The
first Church did not celebrate the birth of Christ. And the actual
date of his birth was and still is unknown. The earliest known indication
to such a celebration comes in a passing statement by St. Clement
of Alexandria who mentions that the Egyptians of his time celebrated
the Lord's birth on May 20. At the end of the 3rd century, the Western
Churches celebrated it in the winter, and this was only accepted in
Rome in the middle of the 4th century.
Around
that time it was agreed by the Church all over the world to celebrate
the nativity of our Lord Jesus Christ on 25 December (29 Kiahk in
the Coptic calendar), most probably to take the place of a pagan feast
that even Christians continued to celebrate until then.
At
that time, and until the sixteenth century, the civil calendar in
use the world over was the Julian calendar, introduced by Julius Caesar
in the year 46 B.C. This calendar considered the year to be 365.25
days 4 and thus had a leap year every four years, just like the Coptic
calendar. Therefore, until the sixteenth century, 25 December coincided
with 29 Kiahk, as the date of the celebration of the Lord's nativity.
Towards
the end of the sixteenth century, Pope Gregory XIII of Rome took interest
in studying astrology, dates and feasts. He noticed that the vernal
equinox, the point at which the sun crosses the equator, making day
and night of equal length, starting the spring, used to fall on 21
March (25 Baramhat) around the time of the council of Nicea (A.D.

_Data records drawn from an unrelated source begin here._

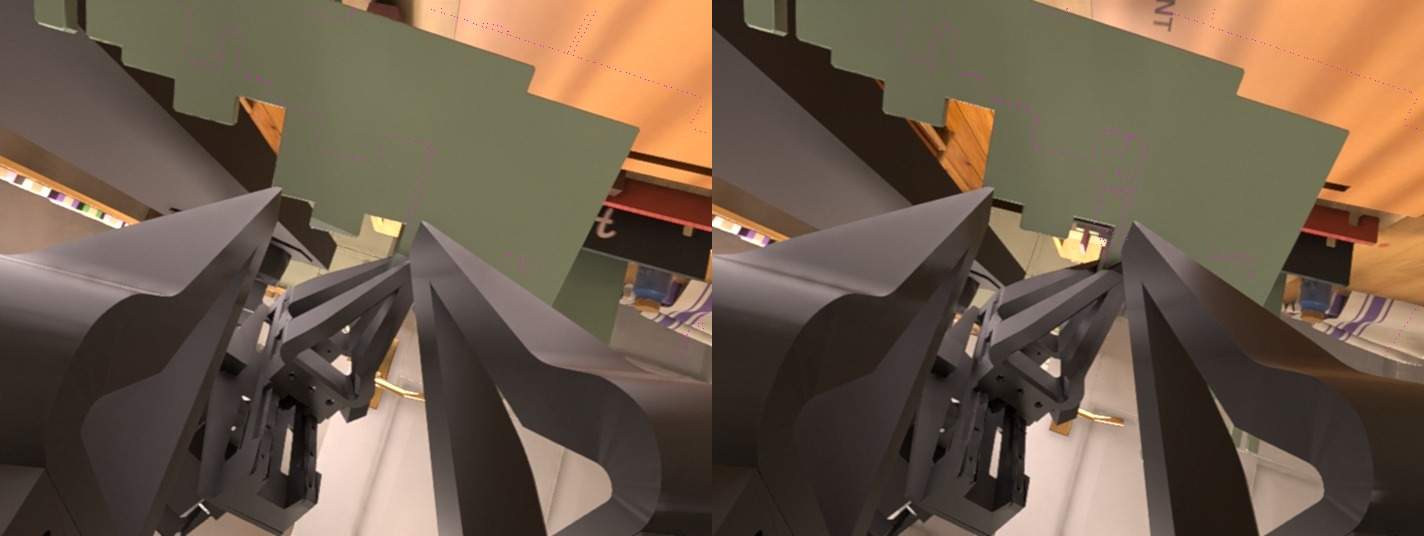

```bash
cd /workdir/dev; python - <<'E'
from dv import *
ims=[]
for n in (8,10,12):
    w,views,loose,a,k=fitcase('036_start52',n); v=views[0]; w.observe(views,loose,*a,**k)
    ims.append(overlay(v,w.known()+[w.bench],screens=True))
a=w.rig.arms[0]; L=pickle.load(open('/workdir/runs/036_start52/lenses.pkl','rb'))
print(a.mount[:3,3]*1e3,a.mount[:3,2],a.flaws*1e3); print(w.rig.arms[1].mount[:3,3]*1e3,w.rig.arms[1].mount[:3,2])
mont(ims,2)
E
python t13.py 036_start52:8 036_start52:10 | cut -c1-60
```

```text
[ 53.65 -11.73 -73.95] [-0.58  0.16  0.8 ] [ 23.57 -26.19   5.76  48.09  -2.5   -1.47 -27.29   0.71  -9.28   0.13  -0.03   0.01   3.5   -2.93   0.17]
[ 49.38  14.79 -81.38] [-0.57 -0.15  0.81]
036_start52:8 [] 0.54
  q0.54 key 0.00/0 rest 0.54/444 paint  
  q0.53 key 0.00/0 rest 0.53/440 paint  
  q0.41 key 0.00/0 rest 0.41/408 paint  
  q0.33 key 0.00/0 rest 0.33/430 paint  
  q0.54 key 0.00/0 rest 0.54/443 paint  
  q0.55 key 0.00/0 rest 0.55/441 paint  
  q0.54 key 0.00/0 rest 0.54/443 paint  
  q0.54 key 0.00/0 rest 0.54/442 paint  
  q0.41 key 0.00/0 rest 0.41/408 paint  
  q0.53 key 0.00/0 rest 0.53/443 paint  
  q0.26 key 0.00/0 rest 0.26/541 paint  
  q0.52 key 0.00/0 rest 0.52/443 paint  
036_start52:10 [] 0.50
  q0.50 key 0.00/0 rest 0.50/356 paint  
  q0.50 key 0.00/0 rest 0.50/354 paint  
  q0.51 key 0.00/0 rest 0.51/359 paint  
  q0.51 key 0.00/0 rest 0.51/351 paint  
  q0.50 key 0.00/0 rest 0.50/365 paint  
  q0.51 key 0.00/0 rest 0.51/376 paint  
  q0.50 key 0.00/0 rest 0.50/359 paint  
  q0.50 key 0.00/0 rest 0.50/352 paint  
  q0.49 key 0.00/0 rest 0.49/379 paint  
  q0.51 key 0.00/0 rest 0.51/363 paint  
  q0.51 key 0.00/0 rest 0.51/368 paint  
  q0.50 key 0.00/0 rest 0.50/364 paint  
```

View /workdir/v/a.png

325) which set the times for the ecclesiastical feasts. The vernal
equinox at his time however fell on 11 March.
After
consultation with scientists, he learned that the equinoctial year
(or solar year), which is the time the earth takes to revolve around
the sun from equinox to equinox, was slightly shorter than the Julian
year. It was 365.2422 solar days (approximately 11 minutes and 14
seconds shorter). This makes a difference of a full day every 128.2
years, hence the difference of 10 days in the beginning of spring
between the fourth and sixteenth centuries.
Pope
Gregory XIII decreed the following:
In
A.D. 1582, October 5th will be called October 15th.
The
Julian calendar should be shortened by 3 days every 400 years, by
making the centenary year a normal 365-day year, not a leap year,
except if its number is divisible by 400.
Thus
the year 1600 remained a leap year as usual, while 1700, 1800 and
1900 had only 365 days each and the year 2000 was a leap year of
366 days.
This
new calendar came to be known as the Gregorian calendar, and is
the common civil calendar in use in our world today.
Following
these decrees, as the Church of Rome celebrated Christmas 25 December
1582 A.D., the Eastern Churches still fasted as they showed 15 December
or 19 Kiyahk on their Julian and Coptic calendars. As the Church of
the East celebrated the feast of Nativity, it was already 4 January
1583 A.D. on Pope Gregory's new calendar. That gap widened by 3 more
days over the next 4 centuries. This is why the Churches who still
celebrate on 25 December according to the ancient Julian calendar
(such as most of the Byzantine Churches and the non-Chalcedonian churches,
except the Armenians) find themselves, in the 21st century, celebrating
the Nativity on 7 January of the civil Gregorian new calendar. This
will become 8 January after the year 2100 A.D.
Now
the questions present themselves:
Is
it necessary that the liturgical calendar be adjusted to a scientifically
correct solar year?
Why
did Pope Gregory correct the calendar to its status at the fourth
century?
Why
not we do it to resemble the status at Christ's birth or at the
beginning of the world?
Should
we, as Christians, take the liberty to change a calendar established
and recognized by our fathers of the ecumenical councils to be the
basis of our liturgical life, just because of mere scientific data?
Should
we adjust our calendar to coincide with the western calendar, or
should the Catholics go back to the calendar of the fathers?
Is
it important to have one Nativity day the world over or is it preferable
to unite really in doctrine first, and then look at these secondary
issues?
Isn't
it better, now that the Western Christmas has been so commercialized
and paganized, that we have a separate date where we worship in spirit
and in truth, away from the noise, drunkenness, gluttony and immorality
of the December Christmas practices? Many of our children and youth,
born and raised here, have voiced this opinion.
May
the ever-renewed birth of the Lord of glory in our hearts, every day
of every year, be unto our salvation to eternal life. Amen.